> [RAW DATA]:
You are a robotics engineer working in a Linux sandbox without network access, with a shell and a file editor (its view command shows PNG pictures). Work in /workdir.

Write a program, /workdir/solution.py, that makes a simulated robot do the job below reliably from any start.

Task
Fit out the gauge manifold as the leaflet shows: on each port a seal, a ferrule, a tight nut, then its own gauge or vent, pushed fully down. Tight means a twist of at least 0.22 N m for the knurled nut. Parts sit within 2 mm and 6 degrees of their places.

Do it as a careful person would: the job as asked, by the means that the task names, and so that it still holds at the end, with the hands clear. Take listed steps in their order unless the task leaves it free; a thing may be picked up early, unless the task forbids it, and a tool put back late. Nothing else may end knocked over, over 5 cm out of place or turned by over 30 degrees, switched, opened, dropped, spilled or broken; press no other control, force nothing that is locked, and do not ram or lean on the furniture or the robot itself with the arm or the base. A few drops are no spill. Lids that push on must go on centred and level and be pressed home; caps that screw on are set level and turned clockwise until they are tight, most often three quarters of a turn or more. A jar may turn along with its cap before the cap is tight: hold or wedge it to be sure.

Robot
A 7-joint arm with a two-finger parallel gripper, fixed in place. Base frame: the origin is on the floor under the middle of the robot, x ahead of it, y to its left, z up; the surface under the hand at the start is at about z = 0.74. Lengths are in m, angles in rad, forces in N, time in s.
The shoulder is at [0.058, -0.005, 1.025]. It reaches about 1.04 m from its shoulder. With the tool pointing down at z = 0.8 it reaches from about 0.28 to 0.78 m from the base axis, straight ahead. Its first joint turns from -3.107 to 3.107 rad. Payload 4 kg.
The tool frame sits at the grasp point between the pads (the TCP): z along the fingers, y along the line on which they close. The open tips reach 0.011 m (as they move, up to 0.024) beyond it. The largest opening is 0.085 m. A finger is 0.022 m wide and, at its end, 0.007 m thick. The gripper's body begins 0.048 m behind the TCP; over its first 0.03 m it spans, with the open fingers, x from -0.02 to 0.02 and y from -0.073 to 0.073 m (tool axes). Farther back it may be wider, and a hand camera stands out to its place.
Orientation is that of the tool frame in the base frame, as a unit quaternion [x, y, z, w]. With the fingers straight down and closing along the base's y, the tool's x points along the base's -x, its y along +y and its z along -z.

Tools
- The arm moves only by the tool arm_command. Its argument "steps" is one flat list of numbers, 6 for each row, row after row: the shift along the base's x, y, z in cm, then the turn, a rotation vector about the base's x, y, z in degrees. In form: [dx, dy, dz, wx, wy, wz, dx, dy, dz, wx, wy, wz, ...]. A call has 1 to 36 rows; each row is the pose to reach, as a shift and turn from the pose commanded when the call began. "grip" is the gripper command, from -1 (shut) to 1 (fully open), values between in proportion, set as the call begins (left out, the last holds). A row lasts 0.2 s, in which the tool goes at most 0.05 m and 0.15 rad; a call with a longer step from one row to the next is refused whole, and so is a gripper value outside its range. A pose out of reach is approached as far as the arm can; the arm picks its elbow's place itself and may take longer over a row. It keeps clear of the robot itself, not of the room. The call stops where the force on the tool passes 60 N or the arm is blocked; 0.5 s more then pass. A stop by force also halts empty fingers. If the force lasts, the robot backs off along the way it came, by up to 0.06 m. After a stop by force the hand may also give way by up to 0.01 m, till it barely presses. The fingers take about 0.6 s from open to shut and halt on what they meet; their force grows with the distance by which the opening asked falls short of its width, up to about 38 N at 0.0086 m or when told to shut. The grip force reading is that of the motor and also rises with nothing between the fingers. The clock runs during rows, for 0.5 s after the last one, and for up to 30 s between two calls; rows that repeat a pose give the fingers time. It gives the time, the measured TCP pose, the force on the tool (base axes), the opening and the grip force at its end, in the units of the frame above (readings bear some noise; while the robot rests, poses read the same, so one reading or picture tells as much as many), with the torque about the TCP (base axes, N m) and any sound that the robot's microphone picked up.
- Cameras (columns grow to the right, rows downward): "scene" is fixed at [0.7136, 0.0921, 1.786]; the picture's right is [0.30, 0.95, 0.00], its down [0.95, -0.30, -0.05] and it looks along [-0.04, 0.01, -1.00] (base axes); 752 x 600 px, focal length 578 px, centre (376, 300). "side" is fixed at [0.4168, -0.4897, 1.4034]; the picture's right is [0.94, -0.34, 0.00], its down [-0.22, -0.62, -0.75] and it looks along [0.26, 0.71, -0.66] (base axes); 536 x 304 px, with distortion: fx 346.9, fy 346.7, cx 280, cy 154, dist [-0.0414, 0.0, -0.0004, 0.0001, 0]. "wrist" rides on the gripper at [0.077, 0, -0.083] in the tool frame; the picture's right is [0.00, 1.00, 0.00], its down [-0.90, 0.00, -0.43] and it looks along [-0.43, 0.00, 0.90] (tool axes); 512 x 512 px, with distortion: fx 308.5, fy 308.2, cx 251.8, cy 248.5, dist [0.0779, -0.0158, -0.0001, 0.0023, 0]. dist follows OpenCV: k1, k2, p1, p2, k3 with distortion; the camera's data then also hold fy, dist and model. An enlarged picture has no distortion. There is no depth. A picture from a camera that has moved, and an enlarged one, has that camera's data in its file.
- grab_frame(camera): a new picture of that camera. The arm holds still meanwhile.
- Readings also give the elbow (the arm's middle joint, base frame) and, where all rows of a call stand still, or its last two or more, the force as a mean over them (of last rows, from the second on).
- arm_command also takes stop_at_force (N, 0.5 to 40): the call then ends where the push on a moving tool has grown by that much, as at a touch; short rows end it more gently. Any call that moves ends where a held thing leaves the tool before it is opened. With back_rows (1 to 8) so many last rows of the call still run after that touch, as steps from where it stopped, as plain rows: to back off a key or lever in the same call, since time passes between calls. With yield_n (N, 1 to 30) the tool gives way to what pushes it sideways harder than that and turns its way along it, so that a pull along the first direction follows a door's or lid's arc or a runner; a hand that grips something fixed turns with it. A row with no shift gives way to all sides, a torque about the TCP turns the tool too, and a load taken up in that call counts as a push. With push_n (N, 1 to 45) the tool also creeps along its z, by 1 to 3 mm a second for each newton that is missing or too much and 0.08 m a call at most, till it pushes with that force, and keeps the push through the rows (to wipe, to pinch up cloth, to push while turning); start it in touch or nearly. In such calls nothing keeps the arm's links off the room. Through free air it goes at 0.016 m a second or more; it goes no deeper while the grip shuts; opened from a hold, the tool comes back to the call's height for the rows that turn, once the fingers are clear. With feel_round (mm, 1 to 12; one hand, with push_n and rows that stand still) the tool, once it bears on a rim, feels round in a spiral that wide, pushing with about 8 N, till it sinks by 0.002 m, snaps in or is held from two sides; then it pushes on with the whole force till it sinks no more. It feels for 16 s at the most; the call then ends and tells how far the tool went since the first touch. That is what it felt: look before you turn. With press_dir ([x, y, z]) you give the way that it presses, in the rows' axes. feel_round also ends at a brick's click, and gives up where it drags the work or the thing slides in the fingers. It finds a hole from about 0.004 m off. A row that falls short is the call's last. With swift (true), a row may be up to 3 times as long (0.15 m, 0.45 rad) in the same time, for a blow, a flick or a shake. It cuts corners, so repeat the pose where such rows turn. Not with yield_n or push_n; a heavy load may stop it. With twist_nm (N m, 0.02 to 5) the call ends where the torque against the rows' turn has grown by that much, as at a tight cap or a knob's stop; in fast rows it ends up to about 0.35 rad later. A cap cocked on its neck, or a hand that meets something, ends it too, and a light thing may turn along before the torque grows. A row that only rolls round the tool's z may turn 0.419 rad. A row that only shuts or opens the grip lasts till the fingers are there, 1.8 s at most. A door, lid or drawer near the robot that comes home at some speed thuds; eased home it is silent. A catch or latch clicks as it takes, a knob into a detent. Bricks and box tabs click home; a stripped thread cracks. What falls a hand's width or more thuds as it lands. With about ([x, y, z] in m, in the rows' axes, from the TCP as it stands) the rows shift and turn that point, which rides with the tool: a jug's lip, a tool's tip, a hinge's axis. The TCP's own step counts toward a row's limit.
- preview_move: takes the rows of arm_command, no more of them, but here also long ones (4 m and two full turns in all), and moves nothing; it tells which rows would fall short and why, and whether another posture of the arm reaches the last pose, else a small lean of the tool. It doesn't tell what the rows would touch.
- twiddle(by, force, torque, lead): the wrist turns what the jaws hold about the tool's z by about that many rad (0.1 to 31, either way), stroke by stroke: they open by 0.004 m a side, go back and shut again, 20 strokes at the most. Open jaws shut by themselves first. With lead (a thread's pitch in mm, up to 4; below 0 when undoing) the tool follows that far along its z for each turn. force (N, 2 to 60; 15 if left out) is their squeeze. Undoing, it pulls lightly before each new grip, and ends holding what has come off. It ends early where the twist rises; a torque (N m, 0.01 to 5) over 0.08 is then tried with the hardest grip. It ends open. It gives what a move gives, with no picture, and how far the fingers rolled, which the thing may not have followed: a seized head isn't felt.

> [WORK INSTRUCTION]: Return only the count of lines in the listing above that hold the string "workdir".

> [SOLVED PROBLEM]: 2